Het Vlaams regeerakkoord stelt dat het taalniveau voor nieuwkomers die een taalcursus NT2 volgen, wordt opgetrokken tot B1. Momenteel ligt het vereiste taalniveau, bijvoorbeeld voor nieuwkomers die een inburgeringsattest willen halen, op A2. Hoe groot is het verschil tussen de niveaus A2 en B1 van het Europees Referentiekader voor moderne vreemde talen (ERK)?
Groot.
A2 behoort tot het niveau “Basisgebruiker” van een nieuwe taal, B1 tot het niveau “Onafhankelijk gebruiker”. Om van A2 naar B1 te evolueren, heeft een cursist veel tijd, taalcontact en oefening nodig. Kijk bijvoorbeeld naar het aantal lesuren dat Centra voor Volwassenenonderwijs (CVO) voorzien voor hun cursisten om (a) van de absolute start (geen taalvaardigheid Nederlands) naar niveau A2 te springen, en (b) vervolgens van A2 naar B1 te evolueren. De tabel hieronder spreekt boekdelen.

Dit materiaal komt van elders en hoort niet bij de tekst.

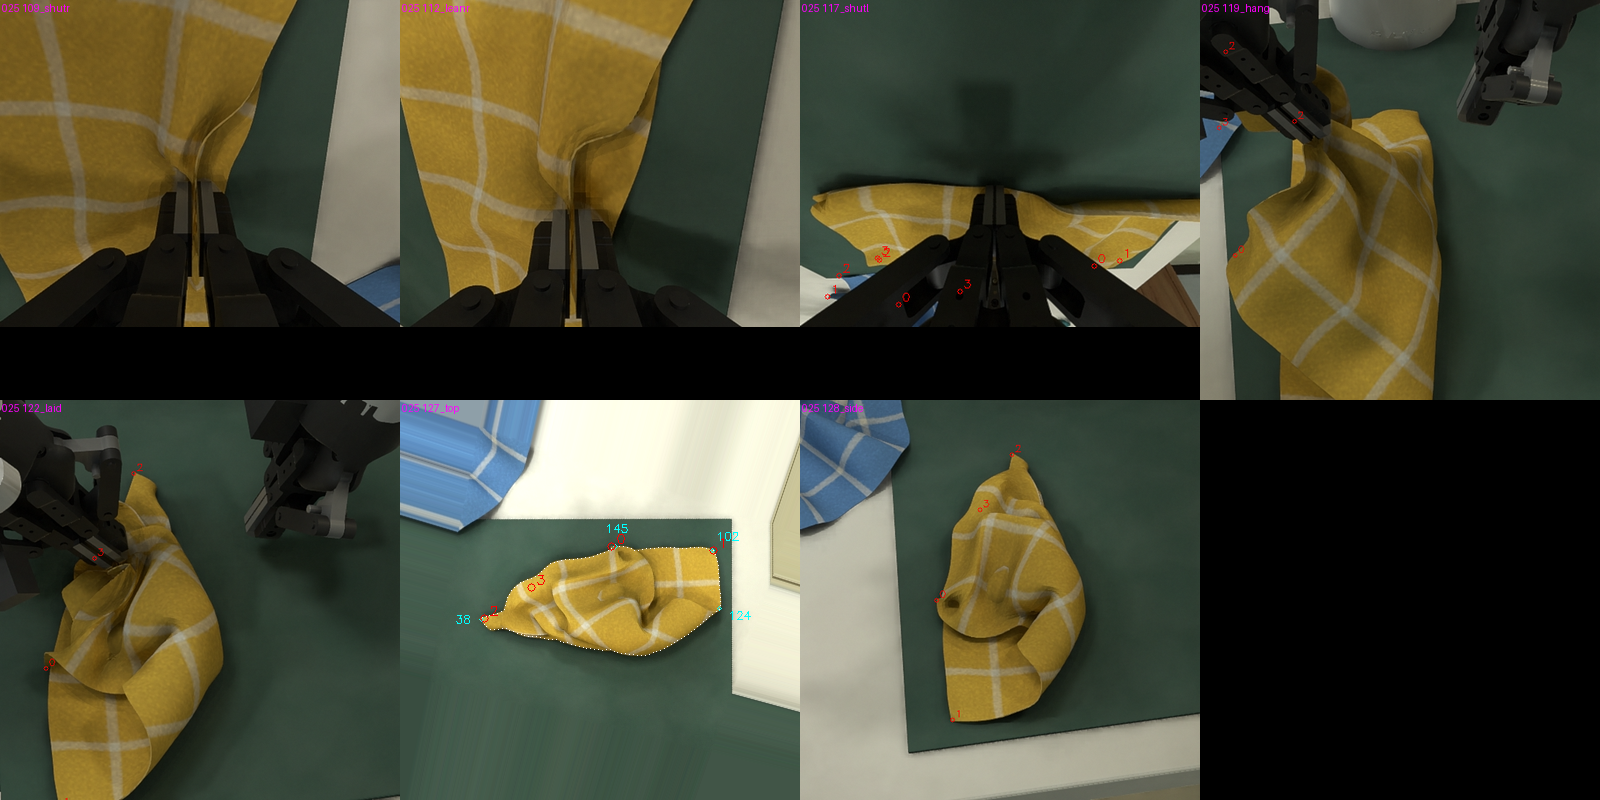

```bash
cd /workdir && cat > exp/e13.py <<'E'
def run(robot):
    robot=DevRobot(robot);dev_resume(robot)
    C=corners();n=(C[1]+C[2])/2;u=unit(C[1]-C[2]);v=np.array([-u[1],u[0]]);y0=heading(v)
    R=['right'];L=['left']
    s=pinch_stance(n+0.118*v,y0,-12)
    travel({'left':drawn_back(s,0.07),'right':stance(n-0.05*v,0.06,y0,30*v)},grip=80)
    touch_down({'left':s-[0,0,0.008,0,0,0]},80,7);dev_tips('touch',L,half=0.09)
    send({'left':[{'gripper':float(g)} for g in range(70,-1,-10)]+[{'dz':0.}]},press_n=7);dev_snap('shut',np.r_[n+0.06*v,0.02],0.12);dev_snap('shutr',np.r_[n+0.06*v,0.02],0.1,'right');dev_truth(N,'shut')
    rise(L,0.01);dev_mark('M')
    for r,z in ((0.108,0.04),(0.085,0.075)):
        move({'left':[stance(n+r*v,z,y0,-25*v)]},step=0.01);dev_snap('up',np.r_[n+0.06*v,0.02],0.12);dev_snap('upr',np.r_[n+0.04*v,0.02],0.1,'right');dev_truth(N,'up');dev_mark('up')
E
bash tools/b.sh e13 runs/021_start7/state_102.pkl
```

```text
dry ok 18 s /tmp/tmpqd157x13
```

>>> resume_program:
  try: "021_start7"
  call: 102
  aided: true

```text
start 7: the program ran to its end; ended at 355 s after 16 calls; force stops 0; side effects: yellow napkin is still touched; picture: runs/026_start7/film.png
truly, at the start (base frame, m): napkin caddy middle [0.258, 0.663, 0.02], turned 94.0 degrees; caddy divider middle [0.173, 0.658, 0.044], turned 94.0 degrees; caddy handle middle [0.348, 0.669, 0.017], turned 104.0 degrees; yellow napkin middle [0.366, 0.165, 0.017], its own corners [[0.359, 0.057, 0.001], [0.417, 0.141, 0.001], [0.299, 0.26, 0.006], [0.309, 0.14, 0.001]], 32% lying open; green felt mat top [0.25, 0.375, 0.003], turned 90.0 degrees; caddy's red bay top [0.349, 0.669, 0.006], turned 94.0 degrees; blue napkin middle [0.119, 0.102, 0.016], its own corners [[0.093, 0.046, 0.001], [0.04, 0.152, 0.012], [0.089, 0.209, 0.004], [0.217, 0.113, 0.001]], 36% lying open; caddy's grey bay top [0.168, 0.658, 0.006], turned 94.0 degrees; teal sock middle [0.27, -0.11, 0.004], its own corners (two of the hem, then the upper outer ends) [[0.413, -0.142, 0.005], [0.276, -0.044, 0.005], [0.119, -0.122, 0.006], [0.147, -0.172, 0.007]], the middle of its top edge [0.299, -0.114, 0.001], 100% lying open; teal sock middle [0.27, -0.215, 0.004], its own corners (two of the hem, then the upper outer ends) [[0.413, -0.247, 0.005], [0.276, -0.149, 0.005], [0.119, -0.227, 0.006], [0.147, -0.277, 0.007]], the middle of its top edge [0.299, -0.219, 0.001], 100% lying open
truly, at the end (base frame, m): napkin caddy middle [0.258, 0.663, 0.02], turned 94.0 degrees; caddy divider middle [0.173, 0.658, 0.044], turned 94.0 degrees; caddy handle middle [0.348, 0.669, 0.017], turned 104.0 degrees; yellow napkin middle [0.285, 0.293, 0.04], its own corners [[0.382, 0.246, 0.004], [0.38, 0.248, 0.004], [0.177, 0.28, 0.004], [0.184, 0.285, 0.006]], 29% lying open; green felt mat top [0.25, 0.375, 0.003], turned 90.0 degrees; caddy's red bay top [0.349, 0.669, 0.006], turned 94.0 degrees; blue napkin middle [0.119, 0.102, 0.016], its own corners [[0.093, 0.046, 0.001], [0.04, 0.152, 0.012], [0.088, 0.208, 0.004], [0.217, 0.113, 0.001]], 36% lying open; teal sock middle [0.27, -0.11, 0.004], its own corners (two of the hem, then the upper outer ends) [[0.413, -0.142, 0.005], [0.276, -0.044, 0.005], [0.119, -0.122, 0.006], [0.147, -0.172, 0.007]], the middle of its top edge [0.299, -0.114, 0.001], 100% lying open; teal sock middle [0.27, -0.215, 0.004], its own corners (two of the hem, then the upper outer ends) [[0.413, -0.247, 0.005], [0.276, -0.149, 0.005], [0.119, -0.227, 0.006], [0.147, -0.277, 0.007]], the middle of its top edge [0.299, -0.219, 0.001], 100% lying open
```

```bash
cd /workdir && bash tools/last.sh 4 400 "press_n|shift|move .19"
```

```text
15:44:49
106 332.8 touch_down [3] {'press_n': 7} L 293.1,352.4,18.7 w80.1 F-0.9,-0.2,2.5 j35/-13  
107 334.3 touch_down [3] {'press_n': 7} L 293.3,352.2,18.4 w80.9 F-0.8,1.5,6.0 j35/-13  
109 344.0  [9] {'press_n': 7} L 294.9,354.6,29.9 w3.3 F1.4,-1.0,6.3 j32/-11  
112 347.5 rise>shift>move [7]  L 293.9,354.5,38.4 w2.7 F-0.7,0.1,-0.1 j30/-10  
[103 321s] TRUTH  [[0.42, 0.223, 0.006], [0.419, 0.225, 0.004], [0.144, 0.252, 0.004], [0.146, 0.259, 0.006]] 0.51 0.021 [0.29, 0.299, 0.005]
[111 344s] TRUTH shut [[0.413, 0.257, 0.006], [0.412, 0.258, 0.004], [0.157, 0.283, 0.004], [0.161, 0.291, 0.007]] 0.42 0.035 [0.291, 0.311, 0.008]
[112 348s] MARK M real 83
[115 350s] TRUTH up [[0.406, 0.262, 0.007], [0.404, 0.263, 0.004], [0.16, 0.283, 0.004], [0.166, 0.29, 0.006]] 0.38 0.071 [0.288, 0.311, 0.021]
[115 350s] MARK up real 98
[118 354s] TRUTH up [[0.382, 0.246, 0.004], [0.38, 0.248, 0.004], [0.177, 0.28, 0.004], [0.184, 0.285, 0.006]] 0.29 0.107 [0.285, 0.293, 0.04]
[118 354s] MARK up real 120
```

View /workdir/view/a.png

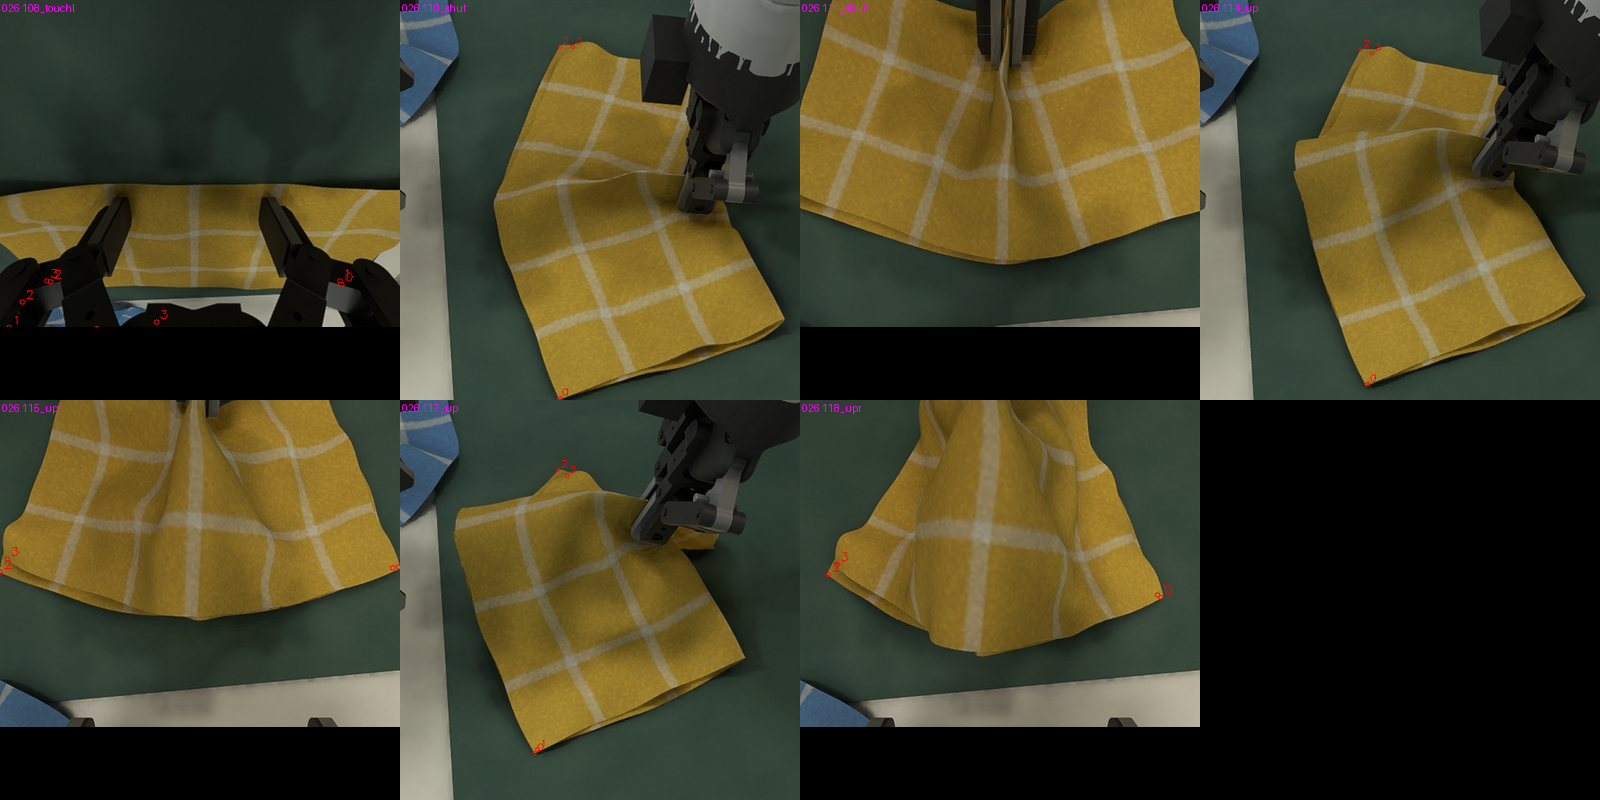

| Niveau van taalontwikkeling | CVO | LIGO |
| Van absolute beginner naar A2 (= richtgraad 1, verdeeld in niveaus A1 en A2) | 240 lesuren | 360 tot 480 lesuren |
| Van A2 naar B1 (richtgraad 2, verdeeld in 2.1, 2.2, 2.3 en 2.4) | 480 lesuren | enkel mondeling |
In CVO’s volgen relatief hooggeschoolde volwassenen les, in LIGO (de vroegere basiseducatie) relatief laaggeschoolden. LIGO werkt met een equivalent van 1,5 of zelfs 2 maal het aantal lesuren dat CVO hanteert. Als we die coëfficiënt op richtgraad 2 toepassen, zou een LIGO-cursist 720 tot 960 lesuren nodig hebben om van A2 naar B1 te springen (Voor LIGO-cursisten die niet- of anders-gealfabetiseerd zijn, worden de trajecten in LIGO overigens nog langer), en dus in totaal tussen 1000 à 1500 lesuren om vanaf het beginnersniveau naar B1 te evolueren (tenminste als de cursist voor alle deelmodules slaagt voor het CVO-examen aan het einde van de module). Om B1 schriftelijk te verwerven, moeten laaggeschoolden overigens naar een CVO. In dit verband hebben inspectierapporten herhaaldelijk aangetoond dat de overstap van LIGO-cursisten naar CVO in richtgraad 2 problematisch verloopt. Veel laaggeschoolde cursisten haken af, onder andere omdat het tempo er te hoog ligt, de onderwijsmethode onvoldoende is afgestemd op hun leerbehoeften en de focus op taalcorrectheid stevig toeneemt.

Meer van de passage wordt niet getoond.